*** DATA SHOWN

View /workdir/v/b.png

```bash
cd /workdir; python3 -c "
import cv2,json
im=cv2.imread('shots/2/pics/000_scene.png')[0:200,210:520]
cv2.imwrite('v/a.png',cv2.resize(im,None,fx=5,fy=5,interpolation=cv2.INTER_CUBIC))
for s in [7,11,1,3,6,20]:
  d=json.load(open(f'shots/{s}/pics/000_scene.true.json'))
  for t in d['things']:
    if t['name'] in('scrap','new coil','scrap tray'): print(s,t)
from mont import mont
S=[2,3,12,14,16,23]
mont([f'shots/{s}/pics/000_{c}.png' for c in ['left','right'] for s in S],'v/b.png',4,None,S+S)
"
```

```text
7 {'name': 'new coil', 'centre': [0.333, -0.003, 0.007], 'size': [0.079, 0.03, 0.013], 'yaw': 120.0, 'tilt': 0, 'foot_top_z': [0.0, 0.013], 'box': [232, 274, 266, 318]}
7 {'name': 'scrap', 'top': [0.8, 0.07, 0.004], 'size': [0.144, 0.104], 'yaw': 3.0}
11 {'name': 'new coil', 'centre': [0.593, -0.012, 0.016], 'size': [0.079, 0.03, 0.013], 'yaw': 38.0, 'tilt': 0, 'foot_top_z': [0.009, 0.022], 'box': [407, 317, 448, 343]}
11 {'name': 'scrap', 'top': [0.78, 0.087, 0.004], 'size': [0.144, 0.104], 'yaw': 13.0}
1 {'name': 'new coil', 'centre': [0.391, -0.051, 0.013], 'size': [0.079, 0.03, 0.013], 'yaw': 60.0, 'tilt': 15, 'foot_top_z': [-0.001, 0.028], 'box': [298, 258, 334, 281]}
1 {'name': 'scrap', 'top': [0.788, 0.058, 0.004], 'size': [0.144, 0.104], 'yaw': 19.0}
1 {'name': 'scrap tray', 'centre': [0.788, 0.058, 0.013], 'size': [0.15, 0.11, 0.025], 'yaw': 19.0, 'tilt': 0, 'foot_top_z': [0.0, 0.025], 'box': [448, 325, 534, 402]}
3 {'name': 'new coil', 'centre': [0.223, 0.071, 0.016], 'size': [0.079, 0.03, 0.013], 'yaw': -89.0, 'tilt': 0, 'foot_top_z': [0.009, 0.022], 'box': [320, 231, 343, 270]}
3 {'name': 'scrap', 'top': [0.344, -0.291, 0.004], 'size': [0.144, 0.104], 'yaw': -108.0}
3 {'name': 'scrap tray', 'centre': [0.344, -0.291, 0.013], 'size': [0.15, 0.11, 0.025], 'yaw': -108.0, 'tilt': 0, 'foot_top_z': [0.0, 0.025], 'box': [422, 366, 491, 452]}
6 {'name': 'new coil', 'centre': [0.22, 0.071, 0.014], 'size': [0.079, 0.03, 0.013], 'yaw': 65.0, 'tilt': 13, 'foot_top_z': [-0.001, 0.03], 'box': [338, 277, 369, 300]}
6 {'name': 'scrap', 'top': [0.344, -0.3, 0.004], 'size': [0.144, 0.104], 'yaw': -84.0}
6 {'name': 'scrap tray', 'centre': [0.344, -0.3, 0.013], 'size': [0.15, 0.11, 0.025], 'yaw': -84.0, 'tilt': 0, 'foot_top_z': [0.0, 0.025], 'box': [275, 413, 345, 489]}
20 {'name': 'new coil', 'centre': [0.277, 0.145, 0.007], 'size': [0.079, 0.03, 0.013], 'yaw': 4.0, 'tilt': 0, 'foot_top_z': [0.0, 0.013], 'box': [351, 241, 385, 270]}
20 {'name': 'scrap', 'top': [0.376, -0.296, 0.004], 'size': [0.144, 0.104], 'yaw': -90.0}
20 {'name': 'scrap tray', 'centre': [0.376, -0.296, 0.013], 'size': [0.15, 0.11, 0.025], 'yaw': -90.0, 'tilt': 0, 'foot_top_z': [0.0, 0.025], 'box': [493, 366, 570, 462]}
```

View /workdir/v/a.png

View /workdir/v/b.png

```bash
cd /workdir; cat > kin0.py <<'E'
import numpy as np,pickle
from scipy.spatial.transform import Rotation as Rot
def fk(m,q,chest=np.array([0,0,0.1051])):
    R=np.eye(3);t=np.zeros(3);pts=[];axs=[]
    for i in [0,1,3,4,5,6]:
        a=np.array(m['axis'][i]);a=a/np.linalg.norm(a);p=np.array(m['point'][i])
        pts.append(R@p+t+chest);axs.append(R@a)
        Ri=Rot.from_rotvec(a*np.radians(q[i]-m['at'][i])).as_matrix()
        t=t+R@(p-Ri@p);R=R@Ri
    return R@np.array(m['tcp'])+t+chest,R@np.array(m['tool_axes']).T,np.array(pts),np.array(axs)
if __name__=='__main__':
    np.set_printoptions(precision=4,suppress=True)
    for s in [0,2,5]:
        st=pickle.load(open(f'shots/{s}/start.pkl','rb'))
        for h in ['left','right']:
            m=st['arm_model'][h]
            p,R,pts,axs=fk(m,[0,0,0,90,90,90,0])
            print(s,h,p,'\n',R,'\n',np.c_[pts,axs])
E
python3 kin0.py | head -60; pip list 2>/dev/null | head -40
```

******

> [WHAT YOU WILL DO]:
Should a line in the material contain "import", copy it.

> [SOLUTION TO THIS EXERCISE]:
import cv2,json
from mont import mont
import numpy as np,pickle
from scipy.spatial.transform import Rotation as Rot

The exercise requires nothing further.